Bu kadar eğitimli işsiz ortadayken bugün üniversiteye girmiş olan tek bir gencin bile mezun olduğunda iş bulma imkánı olabilecek mi?
Gençler nasıl mutlu olacak, geleceğimiz ne olacak, mesleği olanlar bu durumdayken mesleksiz olanların aç kalma sınırına yaklaşmaları nasıl engellenecek, nüfusunun yüzde 40'ı tarım sektöründe yer alan ama tarımı göçmüş bir ülke bu yükün altından nasıl kalkacak.
Size yemin ediyorum içimde büyük bir isyan duygusu var. Acıyorum, öfkeleniyorum bize kaybettirilen yıllara, geleceğimizin çalınmış olmasına, bunu yapanları da biliyorum ve onlardan tiksiniyorum. Kendi beslendikleri, içinden çıktıkları ülkeyi çökerttiler göz göre göre kısa vadeli çıkarları için. Bu duruma dur demek şansı vardı, onu da kaçırttılar hepimize.

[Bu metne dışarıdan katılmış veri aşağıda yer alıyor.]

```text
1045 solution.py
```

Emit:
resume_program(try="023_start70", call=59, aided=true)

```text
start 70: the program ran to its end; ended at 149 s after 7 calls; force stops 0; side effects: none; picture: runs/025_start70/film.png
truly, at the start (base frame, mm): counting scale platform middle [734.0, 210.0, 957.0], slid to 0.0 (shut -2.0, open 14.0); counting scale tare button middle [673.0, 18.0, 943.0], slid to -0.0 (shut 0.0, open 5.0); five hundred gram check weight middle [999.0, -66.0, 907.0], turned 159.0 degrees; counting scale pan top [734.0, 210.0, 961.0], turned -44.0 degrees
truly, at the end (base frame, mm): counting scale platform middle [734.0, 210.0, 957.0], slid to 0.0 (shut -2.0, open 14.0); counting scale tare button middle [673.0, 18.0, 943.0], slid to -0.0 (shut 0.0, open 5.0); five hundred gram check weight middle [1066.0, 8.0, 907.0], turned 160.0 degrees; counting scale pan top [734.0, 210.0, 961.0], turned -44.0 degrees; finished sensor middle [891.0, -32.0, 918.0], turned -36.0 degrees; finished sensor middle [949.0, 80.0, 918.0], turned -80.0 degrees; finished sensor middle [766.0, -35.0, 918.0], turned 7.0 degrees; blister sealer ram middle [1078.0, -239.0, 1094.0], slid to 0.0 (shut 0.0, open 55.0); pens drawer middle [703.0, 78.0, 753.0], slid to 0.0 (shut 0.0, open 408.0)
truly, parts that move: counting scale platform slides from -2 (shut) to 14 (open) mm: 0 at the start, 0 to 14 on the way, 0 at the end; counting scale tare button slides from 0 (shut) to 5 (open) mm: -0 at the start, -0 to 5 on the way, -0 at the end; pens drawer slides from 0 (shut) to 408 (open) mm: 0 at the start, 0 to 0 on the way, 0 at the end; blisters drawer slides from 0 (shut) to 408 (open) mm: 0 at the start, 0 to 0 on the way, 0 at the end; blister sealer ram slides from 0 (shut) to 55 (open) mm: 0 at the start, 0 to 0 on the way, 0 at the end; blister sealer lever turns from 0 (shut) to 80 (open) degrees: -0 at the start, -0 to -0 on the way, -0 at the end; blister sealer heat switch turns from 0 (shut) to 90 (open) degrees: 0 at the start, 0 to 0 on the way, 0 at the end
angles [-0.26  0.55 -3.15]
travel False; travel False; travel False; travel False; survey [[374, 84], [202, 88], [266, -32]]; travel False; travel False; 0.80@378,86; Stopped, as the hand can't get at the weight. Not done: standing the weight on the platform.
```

Şimdi merak ediyorum bakalım nasıl çıkacaklar işin içinden. Bir iki yıl içinde olup biteceklerden sonra kurulacak teknokratlar hükümetinin ertesi günü de buna benzer bir yazı yazmaya mecbur kalacağım gibi bir his var bende, bunu da bilin yani!